Diego Muzzio zeichnet seine poetischen Bilder, ohne das seine Prosa überladen wirkt. Viele Formulierungen besitzen eine stille Schönheit und verleihen dem Text eine besondere Dichte. Diese Sprache konsumiert man nicht einfach, man liest bewusst, das war etwas was ich hinter einem Schauerroman nicht vermutet hätte und was mich sehr für die Geschichte eingenommen hat.
Neben den perfekt eingebundenen Schauerelementen findet man nachdenkliche, bestürzende Bilder, die mich an Erich Maria Remarque und sein Im Westen nichts Neues haben denken lassen, der Held von Muzzios Geschichte wird 1917 bei der Schlacht an der Somme schwer verletzt, diese Mischung macht Goliaths Auge zu einer intensiven, einer bereichernden Lektüre.
Mich hat dieser Roman über den 7.8. begleitet, an diesem Tag steht Der Tag des Leuchtturms im Kalender. Man feiert diese Bollwerke der Beständigkeit alljährlich dafür, dass sie für Schiffe und Boote Sicherheit auf See symbolisiert. Bei Muzzio habe ich den Leuchtturm als Metapher für das innere Gefängnis seiner Protagonisten gelesen und wie es sich für eine klassische Gothic Novel gehört, ist er in diesem Fall gleichtzeitig das unheimliche Gemäuer.

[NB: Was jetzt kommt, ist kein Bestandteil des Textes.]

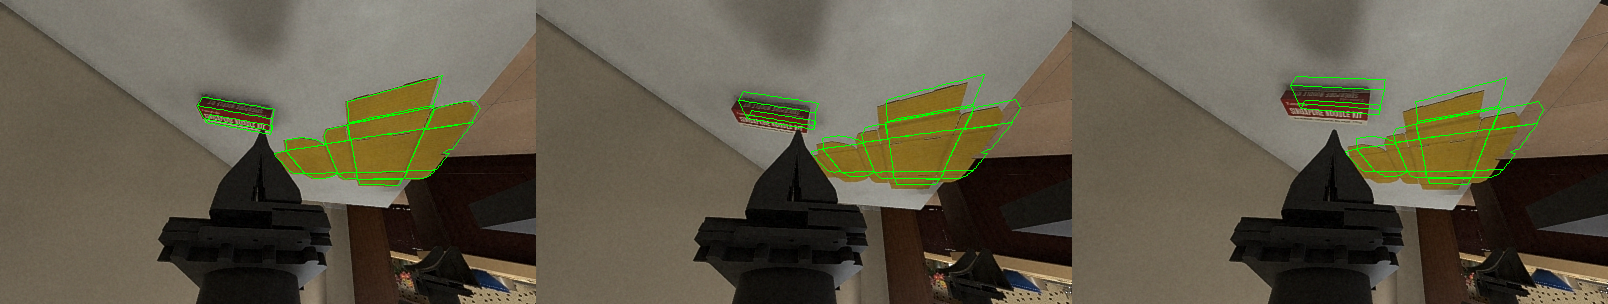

Es hat nicht nur eine zerrissene, geheimnisvolle Gestalt, Zwischenweltliches und eine Tierwelt, die außer Rand und Band gerät. Die bedrückende und melancholische Grundstimmung wird von den Elementen Wind und Wasser in ihrer spektakulärsten Form ergänzt und so, wie man es bei Geschichten aus dem mare Programm liebt. Genauso stimmig verschränken sich die beiden Erzählebenen miteinander. Unglaublich was hier auf rund zweihundert Seiten Platz findet. Da ziehe ich meinen Hut.
Wohltuend hebt sich dieser Roman von dem ab, was sich auf den Tischen der Buchhandlungen meines Vertrauens und in den meisten Verlagsprogrammen in letzter Zeit so finden lässt. Manchmal bin ich es müde noch eine Familien- und Mutter-Tochtergeschichte, noch eine Spurensuche in die Vergangenheit zu lesen. Wo bleibt das Abenteuer? Wo ein Blick in die Geschichte, der uns auf andere Art und Weise mitnimmt? Ihr fragt Euch das auch? Bitte sehr. Hier ist er. Ein Roman den ich genau auch deshalb sehr gerne empfehle.